最危急的時候格雷希爾甚至想用自己的龍血來救助這個飄搖的生命,但是在最後他還是放棄了,畢竟龍血這玩意不經過加工處理的話,對這些類人族群來說簡直比毒藥還可怕
「來,「半邊臉」吃飯了。」
因為嚴重的燒傷格雷希爾切除了矮人左邊大部分的臉頰和一個帶著銅耳釘的左耳,這個好像是魔法物品的耳釘現在已經成了格雷希爾的私人「收藏品」。
「滾開邪惡的白龍,我有名字」
矮人還是老樣子,不過從他吼叫白龍的語氣來看,這家伙身體恢復的不錯。
「那你小聲的告訴我」
「哼」
「那好吧,「半邊臉」閣下,起來吃飯吧」
「閉嘴我說過」
「對、對、對,你有名字,有來自于一個偉大的氏族可我不知道啊再說了,我以前告訴過你了說話要小聲點,除非你想讓下面的那些獸人們都知道你還活著」
矮人被格勒希爾氣的胸口一起一伏的,臉龐也變得通紅,唯一完好的左手狠狠的砸著他身邊的地面。
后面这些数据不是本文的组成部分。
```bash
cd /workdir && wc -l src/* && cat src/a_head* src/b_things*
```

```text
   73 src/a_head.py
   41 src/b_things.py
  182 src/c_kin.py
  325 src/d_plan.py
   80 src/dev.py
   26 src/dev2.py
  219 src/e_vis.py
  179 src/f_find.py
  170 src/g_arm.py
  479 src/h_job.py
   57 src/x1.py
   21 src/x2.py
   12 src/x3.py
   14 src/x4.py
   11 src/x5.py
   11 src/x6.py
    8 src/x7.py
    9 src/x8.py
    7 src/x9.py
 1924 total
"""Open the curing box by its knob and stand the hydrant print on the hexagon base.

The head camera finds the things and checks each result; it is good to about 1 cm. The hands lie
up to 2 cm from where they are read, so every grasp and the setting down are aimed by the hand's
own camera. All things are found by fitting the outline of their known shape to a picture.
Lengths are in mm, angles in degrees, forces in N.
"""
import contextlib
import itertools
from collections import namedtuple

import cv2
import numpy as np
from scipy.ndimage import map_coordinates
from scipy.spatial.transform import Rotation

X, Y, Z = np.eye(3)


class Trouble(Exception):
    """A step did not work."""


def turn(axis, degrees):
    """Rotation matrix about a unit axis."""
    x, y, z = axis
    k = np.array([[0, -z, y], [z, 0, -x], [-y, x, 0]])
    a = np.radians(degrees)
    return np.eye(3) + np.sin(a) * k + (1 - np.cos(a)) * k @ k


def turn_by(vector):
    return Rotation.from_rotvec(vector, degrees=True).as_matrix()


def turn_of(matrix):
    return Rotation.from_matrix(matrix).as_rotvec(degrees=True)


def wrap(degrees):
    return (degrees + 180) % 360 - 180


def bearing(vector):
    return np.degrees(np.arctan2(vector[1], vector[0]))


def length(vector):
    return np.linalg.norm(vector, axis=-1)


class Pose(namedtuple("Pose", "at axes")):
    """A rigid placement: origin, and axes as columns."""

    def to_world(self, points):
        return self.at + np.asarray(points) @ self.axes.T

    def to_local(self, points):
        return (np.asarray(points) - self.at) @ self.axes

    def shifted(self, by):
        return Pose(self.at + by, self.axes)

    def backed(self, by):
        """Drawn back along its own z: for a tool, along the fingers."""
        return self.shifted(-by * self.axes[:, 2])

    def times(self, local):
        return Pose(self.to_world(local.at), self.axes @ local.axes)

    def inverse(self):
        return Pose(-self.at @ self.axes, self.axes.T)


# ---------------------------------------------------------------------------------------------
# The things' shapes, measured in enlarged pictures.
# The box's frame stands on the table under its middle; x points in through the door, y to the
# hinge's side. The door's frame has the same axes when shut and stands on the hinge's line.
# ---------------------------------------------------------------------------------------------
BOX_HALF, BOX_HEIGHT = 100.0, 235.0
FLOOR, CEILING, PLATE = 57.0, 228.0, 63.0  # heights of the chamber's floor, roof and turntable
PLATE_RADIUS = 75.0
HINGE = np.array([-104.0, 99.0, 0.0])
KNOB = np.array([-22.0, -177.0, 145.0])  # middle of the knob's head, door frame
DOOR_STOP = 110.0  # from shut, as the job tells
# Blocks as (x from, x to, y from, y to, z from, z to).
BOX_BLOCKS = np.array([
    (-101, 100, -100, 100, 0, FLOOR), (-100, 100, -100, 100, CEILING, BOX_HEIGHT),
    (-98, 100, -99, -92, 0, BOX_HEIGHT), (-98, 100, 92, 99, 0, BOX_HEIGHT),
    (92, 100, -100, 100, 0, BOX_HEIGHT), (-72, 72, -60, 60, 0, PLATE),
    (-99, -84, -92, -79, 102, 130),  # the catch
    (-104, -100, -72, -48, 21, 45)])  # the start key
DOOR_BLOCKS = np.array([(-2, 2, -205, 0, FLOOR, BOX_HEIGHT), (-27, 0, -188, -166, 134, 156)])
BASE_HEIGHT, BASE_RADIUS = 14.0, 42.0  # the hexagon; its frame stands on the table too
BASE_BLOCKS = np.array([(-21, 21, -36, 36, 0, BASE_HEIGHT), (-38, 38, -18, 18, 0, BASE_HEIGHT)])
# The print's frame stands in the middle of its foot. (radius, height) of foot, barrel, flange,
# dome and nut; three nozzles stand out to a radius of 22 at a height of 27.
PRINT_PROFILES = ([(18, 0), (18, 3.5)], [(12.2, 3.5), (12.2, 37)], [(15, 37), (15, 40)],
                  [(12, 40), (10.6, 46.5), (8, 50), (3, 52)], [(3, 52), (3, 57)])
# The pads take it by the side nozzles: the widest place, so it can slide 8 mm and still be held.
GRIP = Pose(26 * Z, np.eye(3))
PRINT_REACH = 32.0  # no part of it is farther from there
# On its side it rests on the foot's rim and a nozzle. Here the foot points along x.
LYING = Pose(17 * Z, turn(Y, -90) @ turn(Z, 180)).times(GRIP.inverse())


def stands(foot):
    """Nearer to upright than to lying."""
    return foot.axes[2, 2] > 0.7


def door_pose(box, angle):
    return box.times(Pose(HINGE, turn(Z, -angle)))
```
讓這個矮人每天都要保持這樣活躍的「好心情」這件事情上,格雷希爾已經把它當做日常任務來做了,雖然說憤怒不利于傷口愈合,但是對于這個不利于行的矮人來說,每天的「憤怒」倒是可以很好的刺激他全身的血液循環。
看到矮人漸漸地不再過于激動了,格雷希爾就看似強迫,實際上萬分小心的把他扶坐在石壁旁,給他那只僅存的左手中塞了一個大石碗,半強迫的讓他把那碗中充滿血腥味的半流質液體喝下肚里。
看到矮人終于「享用」完今天的食物,格雷希爾忽然想起了什麼,轉身從身後又拿出了一個石碗。
「哦對了,這是今天給你專門準備的「加餐」,來「半邊臉」張開嘴」
「閉嘴閉嘴我有名字我,我叫「耳釘」」
矮人听到格雷希爾再次交出那個丑陋的名字,開始憤怒的回應道,不過最後他還是無奈的說出了他的名字,雖然聲音很小,但是格雷希爾還是听得很清楚的。
「耳釘耳釘維特」
「不你這個愚蠢的白龍,我的名字不是這個,「耳釘」只是我的稱號,我的名字叫做塔斯克」
「那你說清楚呀,斷斷續續的我們又不是在猜謎語,好了,我的「耳釘」塔斯克維特矮人閣下,現在把你的「加餐」喝下去吧」
格雷希爾對待矮人的這次「交流」成果,顯示出滿臉的不以為然,繼續端著一碗散發著酸臭味和濃烈的草腥味的綠色濃汁送到矮人的面前。
「這是什麼毒藥嗎白龍」
聞著這怪異的味道,看著這少見的顏色,就算是已經看淡了生死的矮人閣下也不禁有些懷疑人生了。
格雷希爾看到矮人的反應,立馬眼珠一轉計上心頭。
「對就是毒藥,一種讓你喝完就能去見你哪偉大的神靈的毒藥你敢喝嗎」
格雷希爾滿臉奸笑的說道。
誰知這個名叫塔斯克維特的矮人听到格雷希爾的解釋以後,一點也不猶豫接過大石碗皺起眉頭一口就喝光了這些「毒藥」,然後非常滿足的打了一個大大的「嗝」
格雷希爾臉上滿滿的開始露出了一絲笑容,然後開始笑聲越來越大,最後他捂著肚子艱難的趴在地上盡量壓抑自己已經有些失控的笑容。
那些「毒藥」是格雷希爾專門出門,費盡九牛二虎之力才捕捉到了頭剛剛吃跑了的岩羊,然後從它的胃囊里掏出來的剛剛咀嚼過,還沒消化的植物和胃液的混合物,在經過格雷希爾的擠壓後,壓榨出來的高級「營養品」羊癟。